Among these 60 different rebars were steel bars with 33 different organic coatings, of which 22 were bendable and 11 were non-bendable coatings. The bars were obtained from 15 organizations in the United States, Canada, Japan, England, and Germany. Of these, 17 coatings were utilized in conjunction with new improved steel surface cleaning processes and/or chemical treatments. In addition, since reinforcing bars are typically subjected to various severe conditions during their transportation, storage, installation, and service, the testing was designed to simulate field conditions.

In the Phase I prescreening tests, these rebars were subjected to accelerated solution-immersion screening and cathodic disbonding (CD) tests, using both straight and bent (to 4 D) specimens, each with one 6-mm hole drilled into the coating to simulate severed damage in the coating (29). The adopted test conditions are presented in Table 3. For the immersion tests, four solutions, of different compositions and pHs, were selected to produce corrosion and disbondment that the researchers believed to represent what could be expected during storage at construction sites, installation operations, and in-service behavior within mature concrete (Table 3). The specimens were immersed in these solutions at 55°C for up to 28 days. After immersion for 1, 3, 7, and 28 days the coated bars were visually examined for blisters, cracks, corrosion, and adhesion loss. The adhesion of the coatings was evaluated on both the straight and the bent sections of the bars, using the knofe-peel adhesion tests described in ASTM G1, while the bars were wet and again after 1 and 7 days of air drying.

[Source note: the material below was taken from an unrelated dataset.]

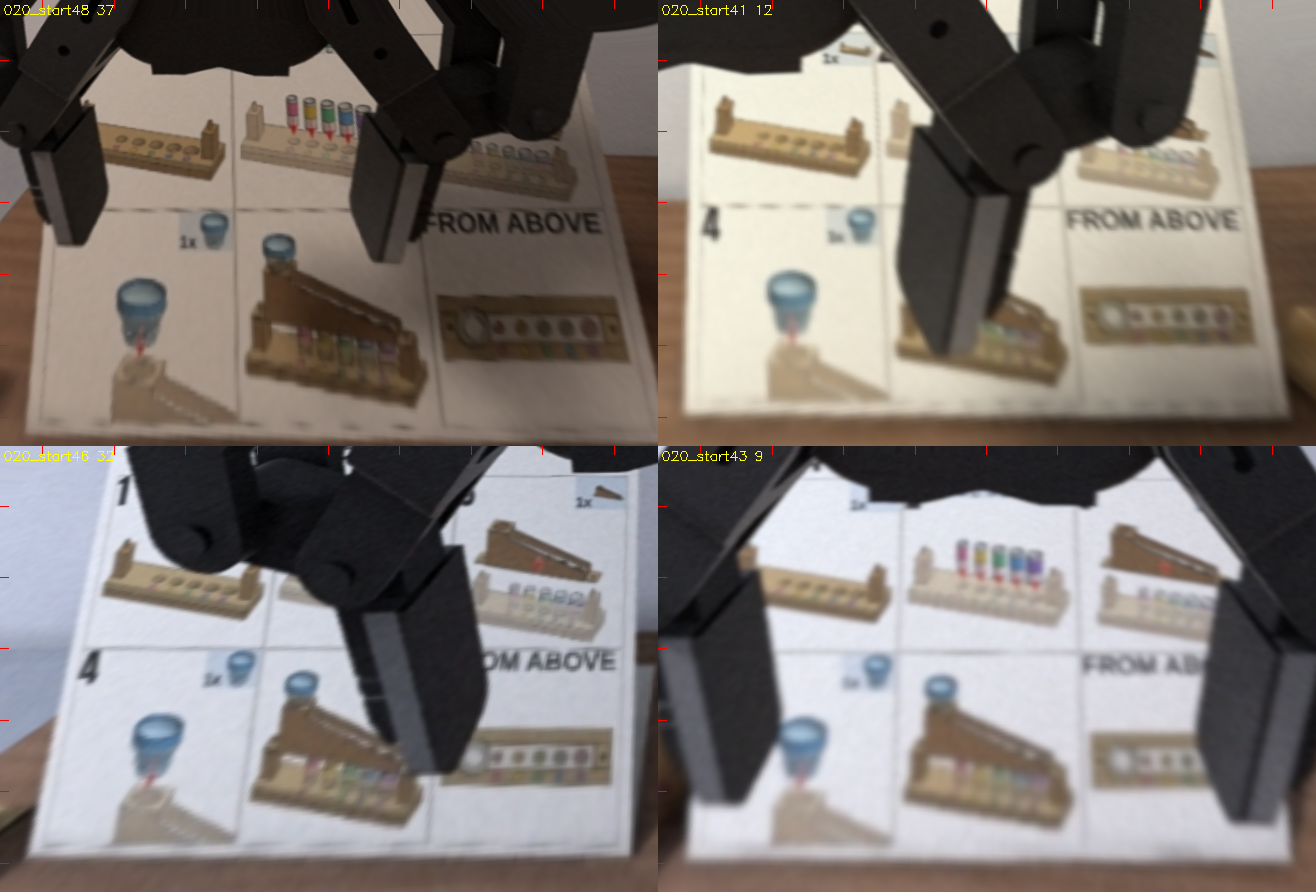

To assess coating quality, the coating industry has been utilizing cathodic disbondment tests, which are described in AASHTO M284, ASTM A775, ASTM D3963, ASTM G8, and ASTM G42. To make the CD test in this study more severe than similar tests conducted by others, this test was conducted on 4-D bent bars (instead of typically straight bars) to introduce bending stresses on the coatings. As Table 3 indicated, the tests were conducted at a potential of -1,000 mV (versus static potential) over a period of 28 days at 23°C in a solution of 0.3N KOH + 0.05N NaOH at pH 13.3. This solution was used because it had previously been shown to produce more disbondment of organic coatings than other solutions. After 1 hr, 7 days, and 28 days of CD testing, impedance measurements were performed on the specimens; and, coating adhesion evaluation of the specimens was conducted only after the 28-day period.

Table 3. Adopted Test Conditions

Test	Solution Immersion		Cathodic Disbonding
Specimen Type (Number)	Straight bars (16)	4-D Bent bars (8)	4-D Bent bars (2)
Solutions	deionized water (pH 7) 3 % NaCl (pH 7) 0.3N KOH+0.05N NaOH (pH 13.4) 0.3N KOH + 0.05N NaOH + 3 % NaCl (pH 13.3) All at 55°C (13 1°F)	Same	0.3N KOH + 0.05N NaOH (pH 13.4) at 23°C (73°F)
Duration	1,3,7, and 28 d	Same	28 d (at 1000 mV)
Coatings Tested	22 bendable 11 nonbendable	20 bendable 6 nonbendable*	21 bendable 6 nonbendable

* applied on prebent bars

In Phase II, seven of the best performing coatings from Phase I and three other new coatings (the 3M 213 bendable epoxy coating and two non-bendable coatings—an epoxy and a vinyl) were vigorously screened (30). The adhesion of these 10 coating systems on straight, 4D, 6D, and SD bent bars were tested, after solution immersion tests and cathodic disbonding tests, which were conducted under the conditions listed in Table 4.

Table 4. Test Conditions

Test	Solution Immersion	Cathodic Disbondment
Specimen Type	1. Straight bars 2. 4-D bent bars 3. 6-D bent bars 4. 8-D bent bars	1. Straight bars 2. 4-D bent bars 3. 6-D bent bars 4. 8-D bent bars
Intentional Coating Damage		Two 6-mm drilled holes
Replicates	4 per solution	3
Test Solutions	Deionized water 0.3N KOH+0.05N NaOH +9 % NaCl (Cl^-/OH^- 4.5)	0.3N KOH+0.05N NaOH (pH 13.3)
Temperature	55°C (131°F)	23°C (73°F)
Potential Shift	-	-1,000 mV (CSE)
Test Duration	28 days	7 days

The following general observations were made:

In the immersion test using deionized water (pH 7), any corrosion on the bars did not extend under the film, even if a coating was poorly bonded. Thus, loss of adhesion may not necessarily be a precursor to corrosion under the coating.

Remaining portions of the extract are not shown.